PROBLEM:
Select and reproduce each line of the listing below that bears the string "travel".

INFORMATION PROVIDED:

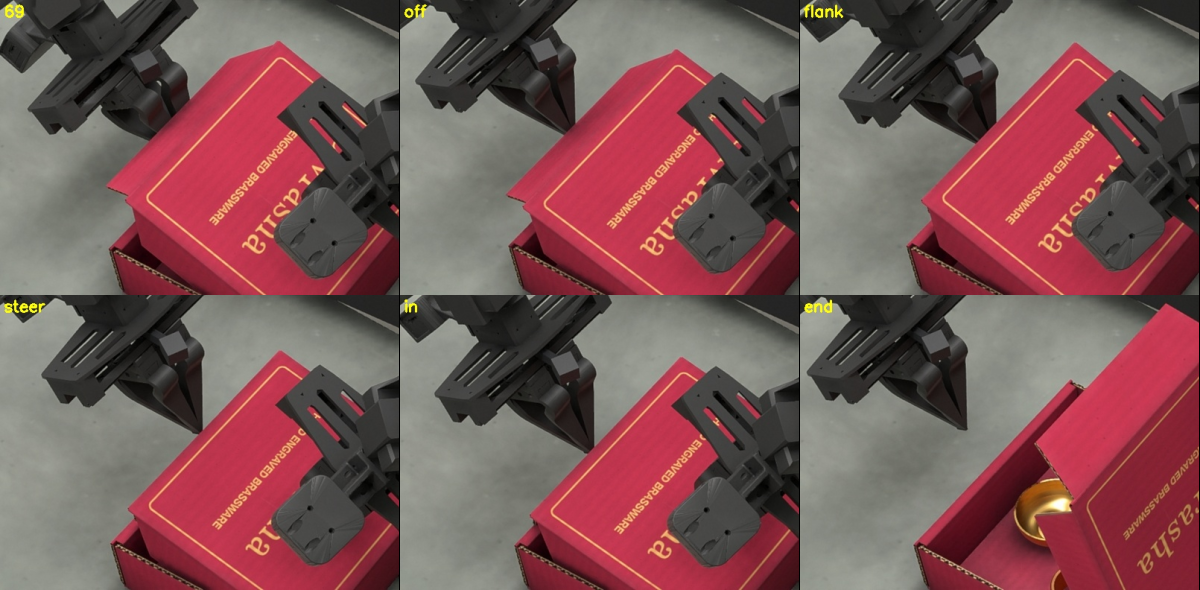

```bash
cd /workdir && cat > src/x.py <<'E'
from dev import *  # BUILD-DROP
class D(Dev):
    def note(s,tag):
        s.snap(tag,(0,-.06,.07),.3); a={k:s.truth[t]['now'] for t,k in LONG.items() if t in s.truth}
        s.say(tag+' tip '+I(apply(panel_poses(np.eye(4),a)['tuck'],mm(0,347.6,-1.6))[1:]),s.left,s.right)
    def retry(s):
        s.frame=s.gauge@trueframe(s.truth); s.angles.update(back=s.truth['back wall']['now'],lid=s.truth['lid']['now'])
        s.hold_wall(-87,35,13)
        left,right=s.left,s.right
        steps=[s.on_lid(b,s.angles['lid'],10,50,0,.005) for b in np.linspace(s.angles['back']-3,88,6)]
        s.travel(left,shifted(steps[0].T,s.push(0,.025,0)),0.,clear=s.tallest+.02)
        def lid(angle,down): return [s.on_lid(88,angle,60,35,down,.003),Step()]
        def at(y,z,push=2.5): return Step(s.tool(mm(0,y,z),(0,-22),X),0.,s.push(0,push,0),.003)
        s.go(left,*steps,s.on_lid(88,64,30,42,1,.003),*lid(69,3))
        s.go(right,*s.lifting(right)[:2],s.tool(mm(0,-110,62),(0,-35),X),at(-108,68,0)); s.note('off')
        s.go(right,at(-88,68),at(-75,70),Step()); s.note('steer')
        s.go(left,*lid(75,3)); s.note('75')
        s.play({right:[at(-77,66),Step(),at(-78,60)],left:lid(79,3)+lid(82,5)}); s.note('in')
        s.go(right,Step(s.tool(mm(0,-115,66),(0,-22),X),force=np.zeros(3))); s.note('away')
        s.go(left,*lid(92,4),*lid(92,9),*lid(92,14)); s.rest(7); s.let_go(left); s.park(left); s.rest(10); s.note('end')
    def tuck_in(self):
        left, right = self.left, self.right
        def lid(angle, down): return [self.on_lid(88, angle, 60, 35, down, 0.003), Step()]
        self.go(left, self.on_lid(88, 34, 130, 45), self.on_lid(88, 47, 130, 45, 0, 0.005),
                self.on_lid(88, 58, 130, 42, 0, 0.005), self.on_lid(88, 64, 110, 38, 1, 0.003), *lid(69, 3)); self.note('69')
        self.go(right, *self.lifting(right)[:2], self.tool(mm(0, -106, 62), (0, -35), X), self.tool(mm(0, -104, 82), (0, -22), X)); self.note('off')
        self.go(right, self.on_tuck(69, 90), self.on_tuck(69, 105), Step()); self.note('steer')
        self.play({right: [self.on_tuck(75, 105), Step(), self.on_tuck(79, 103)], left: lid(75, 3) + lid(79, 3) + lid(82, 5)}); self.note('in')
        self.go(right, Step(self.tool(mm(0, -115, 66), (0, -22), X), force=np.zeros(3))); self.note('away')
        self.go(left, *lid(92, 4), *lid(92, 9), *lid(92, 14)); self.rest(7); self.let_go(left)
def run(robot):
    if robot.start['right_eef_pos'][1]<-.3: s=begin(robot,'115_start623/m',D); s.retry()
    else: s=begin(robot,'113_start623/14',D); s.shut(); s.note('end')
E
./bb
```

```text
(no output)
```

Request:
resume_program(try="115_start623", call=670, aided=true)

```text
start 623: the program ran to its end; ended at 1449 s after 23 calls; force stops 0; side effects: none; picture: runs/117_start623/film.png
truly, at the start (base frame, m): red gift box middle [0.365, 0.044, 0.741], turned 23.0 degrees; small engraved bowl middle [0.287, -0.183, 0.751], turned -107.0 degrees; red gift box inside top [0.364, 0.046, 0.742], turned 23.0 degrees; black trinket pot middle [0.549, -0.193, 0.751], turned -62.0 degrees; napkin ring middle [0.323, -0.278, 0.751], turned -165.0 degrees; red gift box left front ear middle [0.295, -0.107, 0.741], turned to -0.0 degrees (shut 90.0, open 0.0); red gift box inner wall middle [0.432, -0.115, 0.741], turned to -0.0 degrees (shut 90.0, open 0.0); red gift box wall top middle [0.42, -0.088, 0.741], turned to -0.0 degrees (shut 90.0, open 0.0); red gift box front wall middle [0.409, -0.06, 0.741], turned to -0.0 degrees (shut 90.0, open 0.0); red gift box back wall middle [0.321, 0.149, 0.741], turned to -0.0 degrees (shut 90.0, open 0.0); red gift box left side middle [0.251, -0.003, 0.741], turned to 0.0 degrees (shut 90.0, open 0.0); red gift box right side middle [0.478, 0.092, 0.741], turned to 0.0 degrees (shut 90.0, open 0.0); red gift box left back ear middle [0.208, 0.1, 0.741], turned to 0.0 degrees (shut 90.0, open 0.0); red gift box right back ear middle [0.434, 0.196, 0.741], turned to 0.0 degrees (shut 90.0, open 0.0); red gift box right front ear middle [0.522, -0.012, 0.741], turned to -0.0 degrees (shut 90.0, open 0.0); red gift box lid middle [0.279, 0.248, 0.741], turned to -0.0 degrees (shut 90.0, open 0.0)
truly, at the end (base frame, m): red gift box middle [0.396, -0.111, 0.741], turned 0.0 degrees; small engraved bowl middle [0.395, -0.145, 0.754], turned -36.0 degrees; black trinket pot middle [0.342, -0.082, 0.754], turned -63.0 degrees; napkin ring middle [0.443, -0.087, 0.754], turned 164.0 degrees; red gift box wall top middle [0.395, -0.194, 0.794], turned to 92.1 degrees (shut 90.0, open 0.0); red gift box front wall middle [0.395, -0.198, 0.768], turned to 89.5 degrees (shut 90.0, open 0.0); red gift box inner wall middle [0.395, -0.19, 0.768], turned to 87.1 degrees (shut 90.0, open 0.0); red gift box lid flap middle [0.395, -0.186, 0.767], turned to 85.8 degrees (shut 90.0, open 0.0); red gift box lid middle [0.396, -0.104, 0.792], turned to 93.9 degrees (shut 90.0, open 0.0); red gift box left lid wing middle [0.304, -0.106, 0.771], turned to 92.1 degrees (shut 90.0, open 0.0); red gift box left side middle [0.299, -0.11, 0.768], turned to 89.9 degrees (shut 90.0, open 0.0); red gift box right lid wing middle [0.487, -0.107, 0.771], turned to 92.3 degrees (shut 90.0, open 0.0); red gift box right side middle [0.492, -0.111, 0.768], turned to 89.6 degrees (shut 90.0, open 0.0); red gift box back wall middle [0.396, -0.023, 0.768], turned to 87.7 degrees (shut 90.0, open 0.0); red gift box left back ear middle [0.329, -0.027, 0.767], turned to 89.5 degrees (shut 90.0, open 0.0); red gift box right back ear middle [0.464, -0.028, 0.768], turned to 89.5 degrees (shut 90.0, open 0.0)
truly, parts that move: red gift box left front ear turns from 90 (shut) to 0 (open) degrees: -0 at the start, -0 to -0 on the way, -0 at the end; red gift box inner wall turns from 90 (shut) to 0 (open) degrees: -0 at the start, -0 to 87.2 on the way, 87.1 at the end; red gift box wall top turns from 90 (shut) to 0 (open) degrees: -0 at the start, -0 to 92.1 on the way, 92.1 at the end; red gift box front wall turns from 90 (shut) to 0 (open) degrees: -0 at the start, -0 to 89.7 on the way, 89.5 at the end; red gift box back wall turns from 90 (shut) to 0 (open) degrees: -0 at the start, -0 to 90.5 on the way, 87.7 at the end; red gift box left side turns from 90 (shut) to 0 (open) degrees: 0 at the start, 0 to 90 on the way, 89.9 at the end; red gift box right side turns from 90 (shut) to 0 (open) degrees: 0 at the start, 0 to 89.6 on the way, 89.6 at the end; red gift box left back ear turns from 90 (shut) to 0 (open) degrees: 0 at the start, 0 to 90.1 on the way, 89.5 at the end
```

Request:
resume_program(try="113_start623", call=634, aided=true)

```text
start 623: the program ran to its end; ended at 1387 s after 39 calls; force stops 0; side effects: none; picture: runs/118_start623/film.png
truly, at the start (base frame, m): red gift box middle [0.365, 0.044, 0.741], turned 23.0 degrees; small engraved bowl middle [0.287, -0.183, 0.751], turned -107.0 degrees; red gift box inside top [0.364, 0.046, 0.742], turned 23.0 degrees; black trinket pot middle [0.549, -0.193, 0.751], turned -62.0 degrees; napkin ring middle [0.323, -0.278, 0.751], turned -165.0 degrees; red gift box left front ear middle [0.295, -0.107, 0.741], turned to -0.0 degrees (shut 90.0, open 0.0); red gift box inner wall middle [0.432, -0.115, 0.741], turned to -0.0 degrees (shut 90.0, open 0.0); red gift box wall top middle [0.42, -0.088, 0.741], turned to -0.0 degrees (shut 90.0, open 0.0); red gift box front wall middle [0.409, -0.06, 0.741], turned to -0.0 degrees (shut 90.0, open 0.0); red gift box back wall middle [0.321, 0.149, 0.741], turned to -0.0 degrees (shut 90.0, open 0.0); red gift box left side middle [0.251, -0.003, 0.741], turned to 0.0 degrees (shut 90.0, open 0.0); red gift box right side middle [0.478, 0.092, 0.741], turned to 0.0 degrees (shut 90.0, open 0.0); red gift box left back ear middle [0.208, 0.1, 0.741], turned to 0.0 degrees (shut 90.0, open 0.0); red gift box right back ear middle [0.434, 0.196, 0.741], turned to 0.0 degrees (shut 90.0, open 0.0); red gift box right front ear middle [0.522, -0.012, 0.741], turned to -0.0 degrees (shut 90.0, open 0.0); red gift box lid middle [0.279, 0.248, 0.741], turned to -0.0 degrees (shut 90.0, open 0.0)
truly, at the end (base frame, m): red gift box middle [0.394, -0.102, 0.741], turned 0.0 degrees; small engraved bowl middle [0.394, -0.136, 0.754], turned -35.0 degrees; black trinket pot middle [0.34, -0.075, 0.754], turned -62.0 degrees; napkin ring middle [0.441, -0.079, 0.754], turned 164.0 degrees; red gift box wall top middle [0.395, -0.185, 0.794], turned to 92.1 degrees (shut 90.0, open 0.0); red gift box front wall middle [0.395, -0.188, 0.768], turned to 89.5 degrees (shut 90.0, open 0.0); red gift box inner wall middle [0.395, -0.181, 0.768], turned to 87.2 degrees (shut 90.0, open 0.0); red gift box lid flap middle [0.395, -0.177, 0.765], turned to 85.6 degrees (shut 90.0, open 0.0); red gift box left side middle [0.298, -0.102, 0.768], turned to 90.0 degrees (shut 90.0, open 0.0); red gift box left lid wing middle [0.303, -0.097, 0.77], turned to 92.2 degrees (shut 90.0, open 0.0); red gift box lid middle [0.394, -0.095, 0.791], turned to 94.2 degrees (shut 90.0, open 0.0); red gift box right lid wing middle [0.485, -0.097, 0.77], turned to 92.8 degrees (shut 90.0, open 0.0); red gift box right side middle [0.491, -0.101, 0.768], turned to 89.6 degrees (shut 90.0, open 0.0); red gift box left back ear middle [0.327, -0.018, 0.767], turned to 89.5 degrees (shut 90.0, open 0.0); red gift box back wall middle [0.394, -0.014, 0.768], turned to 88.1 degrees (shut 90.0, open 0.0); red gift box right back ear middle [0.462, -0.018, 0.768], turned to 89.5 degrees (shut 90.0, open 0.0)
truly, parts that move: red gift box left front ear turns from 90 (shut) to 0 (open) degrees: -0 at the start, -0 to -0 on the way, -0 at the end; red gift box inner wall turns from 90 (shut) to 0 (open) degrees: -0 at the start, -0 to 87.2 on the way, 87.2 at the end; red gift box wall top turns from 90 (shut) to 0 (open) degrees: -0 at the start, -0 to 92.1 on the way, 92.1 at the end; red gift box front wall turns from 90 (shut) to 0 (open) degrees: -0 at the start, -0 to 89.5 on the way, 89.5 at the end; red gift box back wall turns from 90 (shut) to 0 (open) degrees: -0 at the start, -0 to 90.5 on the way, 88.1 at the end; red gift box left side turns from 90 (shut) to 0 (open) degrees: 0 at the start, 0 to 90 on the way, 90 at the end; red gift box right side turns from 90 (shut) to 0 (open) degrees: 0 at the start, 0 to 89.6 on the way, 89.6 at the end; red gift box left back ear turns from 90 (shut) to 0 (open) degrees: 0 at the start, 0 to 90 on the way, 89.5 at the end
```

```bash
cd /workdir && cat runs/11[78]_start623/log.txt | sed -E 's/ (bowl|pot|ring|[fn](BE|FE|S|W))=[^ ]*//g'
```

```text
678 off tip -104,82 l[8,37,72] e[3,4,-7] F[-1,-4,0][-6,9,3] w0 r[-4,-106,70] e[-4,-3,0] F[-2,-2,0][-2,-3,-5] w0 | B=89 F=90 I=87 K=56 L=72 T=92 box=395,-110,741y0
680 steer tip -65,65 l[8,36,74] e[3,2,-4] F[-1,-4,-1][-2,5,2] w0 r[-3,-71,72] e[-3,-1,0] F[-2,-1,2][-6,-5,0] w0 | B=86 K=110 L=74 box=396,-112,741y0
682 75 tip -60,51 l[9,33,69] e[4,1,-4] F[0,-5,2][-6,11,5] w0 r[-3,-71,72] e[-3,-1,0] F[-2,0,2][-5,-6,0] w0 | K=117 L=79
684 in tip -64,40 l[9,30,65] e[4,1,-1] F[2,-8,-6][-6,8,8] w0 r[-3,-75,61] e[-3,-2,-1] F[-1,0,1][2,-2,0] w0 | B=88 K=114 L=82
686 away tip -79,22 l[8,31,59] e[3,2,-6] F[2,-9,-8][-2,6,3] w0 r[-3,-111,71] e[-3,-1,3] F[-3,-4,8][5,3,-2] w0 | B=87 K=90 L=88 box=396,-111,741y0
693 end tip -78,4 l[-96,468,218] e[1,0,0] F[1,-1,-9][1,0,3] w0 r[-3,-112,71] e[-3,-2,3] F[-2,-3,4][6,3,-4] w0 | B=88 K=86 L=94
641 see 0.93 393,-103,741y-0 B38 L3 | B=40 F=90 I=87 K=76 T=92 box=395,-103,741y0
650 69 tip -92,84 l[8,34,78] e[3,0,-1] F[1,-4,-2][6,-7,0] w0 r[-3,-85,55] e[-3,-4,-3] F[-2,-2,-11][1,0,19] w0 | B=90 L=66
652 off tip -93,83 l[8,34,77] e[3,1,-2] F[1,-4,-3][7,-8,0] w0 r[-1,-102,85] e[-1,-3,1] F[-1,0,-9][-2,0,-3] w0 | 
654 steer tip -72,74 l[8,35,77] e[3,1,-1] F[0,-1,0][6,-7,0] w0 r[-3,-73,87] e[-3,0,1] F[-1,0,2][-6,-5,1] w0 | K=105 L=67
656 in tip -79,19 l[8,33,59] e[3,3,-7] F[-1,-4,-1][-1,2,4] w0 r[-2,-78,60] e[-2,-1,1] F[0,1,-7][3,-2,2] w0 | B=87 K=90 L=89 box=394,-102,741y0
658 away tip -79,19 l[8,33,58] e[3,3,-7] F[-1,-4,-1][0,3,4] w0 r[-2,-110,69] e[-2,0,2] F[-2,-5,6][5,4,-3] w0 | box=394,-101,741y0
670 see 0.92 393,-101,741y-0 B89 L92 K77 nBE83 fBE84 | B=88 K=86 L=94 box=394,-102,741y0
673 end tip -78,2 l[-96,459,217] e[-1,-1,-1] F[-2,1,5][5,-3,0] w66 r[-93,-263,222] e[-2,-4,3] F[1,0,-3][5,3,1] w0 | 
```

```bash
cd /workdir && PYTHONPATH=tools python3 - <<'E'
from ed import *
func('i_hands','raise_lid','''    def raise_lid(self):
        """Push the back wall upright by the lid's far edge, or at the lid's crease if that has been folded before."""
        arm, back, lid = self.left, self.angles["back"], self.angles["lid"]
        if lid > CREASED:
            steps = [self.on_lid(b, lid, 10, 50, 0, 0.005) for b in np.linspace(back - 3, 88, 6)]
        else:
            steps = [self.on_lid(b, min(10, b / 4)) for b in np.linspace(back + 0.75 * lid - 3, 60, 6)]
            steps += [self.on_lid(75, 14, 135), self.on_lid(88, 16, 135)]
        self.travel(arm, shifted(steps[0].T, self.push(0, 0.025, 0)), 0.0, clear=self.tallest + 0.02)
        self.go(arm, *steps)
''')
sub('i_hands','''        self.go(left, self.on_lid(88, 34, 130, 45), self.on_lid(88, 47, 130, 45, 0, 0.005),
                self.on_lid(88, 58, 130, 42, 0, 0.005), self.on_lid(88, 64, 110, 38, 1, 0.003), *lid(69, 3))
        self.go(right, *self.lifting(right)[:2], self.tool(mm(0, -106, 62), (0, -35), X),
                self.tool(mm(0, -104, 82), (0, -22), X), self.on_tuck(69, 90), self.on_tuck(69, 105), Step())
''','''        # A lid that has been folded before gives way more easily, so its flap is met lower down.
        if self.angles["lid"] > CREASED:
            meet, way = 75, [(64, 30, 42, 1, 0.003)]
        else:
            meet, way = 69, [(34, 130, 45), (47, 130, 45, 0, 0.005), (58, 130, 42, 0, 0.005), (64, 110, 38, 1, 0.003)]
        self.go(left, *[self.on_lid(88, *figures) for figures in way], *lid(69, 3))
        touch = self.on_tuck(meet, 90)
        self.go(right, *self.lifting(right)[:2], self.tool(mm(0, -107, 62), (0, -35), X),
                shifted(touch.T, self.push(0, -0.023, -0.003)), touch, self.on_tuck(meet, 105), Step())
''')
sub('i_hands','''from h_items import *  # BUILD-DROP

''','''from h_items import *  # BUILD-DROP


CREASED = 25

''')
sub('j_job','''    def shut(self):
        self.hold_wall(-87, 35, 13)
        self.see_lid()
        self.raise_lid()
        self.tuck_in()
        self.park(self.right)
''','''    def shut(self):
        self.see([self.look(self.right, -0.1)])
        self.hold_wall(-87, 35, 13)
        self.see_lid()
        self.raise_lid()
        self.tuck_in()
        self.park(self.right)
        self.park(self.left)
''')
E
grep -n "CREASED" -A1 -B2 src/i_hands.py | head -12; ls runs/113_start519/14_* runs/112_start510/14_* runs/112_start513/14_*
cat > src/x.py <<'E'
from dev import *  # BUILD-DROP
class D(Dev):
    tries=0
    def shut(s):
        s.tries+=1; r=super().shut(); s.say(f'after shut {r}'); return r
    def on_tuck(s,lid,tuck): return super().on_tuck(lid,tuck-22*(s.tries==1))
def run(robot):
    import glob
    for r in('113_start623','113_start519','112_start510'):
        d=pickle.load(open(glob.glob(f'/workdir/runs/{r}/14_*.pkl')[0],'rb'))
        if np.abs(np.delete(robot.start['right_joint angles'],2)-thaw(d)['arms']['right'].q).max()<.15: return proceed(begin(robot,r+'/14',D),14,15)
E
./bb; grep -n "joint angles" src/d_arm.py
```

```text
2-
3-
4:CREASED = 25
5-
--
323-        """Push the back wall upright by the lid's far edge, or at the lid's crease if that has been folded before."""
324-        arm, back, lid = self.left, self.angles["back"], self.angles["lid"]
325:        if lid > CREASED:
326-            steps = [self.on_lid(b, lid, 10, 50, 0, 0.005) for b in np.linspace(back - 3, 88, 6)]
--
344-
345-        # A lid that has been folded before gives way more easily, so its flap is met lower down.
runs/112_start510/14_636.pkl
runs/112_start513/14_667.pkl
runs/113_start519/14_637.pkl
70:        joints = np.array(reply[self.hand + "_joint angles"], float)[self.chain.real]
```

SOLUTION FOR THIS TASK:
        s.travel(left,shifted(steps[0].T,s.push(0,.025,0)),0.,clear=s.tallest+.02)
        self.travel(arm, shifted(steps[0].T, self.push(0, 0.025, 0)), 0.0, clear=self.tallest + 0.02)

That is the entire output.